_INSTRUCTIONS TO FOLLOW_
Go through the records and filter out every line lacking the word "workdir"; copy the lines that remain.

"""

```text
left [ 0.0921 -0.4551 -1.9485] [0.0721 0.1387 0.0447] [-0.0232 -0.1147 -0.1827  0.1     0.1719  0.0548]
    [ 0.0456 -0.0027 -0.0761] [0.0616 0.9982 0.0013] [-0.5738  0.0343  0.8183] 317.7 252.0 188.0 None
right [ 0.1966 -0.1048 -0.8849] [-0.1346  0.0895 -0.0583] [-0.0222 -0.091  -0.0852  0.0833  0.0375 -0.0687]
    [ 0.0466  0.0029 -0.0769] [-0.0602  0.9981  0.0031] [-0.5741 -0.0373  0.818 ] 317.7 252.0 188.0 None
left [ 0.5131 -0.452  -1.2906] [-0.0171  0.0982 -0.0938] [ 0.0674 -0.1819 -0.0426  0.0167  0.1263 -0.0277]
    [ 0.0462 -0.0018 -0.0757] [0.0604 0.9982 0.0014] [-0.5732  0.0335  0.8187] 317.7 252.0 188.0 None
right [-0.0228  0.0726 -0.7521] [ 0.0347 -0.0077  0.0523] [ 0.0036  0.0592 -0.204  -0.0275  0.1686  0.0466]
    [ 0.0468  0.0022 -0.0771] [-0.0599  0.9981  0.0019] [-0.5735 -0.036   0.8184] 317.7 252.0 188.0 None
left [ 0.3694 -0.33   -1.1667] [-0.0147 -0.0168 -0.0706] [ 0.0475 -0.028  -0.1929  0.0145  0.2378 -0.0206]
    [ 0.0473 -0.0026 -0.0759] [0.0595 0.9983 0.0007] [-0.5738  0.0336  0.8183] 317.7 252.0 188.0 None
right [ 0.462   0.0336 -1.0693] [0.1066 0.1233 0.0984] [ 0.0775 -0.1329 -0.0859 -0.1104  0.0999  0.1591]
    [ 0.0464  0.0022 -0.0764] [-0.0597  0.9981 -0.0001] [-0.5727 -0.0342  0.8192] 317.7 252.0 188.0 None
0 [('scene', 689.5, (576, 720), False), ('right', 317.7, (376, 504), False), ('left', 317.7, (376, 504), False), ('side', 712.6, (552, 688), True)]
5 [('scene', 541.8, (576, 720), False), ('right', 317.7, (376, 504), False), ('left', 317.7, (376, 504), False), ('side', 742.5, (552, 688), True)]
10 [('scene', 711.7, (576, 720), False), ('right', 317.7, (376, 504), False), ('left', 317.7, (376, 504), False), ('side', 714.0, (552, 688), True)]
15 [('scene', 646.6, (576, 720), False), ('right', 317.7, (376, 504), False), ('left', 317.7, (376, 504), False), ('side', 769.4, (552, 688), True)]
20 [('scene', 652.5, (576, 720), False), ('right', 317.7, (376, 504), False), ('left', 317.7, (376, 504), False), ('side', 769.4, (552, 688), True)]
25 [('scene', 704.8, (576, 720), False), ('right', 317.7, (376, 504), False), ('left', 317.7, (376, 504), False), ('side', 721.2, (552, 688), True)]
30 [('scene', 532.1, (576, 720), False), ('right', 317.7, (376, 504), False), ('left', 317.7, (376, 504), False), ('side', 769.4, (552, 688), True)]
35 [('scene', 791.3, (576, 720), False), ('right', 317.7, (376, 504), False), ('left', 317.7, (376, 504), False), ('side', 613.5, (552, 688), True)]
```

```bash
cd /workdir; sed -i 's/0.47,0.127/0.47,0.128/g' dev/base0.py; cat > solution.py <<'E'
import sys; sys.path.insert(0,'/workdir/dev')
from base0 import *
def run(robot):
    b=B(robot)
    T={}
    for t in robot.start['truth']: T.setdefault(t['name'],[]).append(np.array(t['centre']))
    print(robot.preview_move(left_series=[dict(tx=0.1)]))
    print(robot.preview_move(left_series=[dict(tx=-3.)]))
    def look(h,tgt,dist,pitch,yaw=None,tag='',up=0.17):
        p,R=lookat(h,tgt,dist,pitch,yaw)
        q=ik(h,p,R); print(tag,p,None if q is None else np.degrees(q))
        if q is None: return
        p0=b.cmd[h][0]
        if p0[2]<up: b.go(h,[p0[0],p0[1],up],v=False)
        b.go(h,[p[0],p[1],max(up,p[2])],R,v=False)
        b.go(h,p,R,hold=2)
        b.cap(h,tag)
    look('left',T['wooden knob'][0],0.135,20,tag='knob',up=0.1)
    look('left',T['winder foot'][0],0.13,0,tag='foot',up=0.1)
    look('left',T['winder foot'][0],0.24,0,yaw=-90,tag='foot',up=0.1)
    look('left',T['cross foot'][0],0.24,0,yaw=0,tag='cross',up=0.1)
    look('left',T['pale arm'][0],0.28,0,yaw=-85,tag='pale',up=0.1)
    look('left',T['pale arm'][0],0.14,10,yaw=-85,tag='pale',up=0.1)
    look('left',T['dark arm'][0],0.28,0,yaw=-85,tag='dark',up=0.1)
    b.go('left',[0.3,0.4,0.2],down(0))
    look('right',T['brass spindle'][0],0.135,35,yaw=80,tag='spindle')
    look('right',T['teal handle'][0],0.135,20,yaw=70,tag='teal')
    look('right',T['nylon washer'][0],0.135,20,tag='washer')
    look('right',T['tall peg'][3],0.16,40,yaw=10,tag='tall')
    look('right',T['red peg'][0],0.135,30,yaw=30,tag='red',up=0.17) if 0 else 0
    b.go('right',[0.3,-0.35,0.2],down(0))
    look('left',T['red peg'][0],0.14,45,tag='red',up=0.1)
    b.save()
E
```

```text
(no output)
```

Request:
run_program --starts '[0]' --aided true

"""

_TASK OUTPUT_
cd /workdir; sed -i 's/0.47,0.127/0.47,0.128/g' dev/base0.py; cat > solution.py <<'E'
import sys; sys.path.insert(0,'/workdir/dev')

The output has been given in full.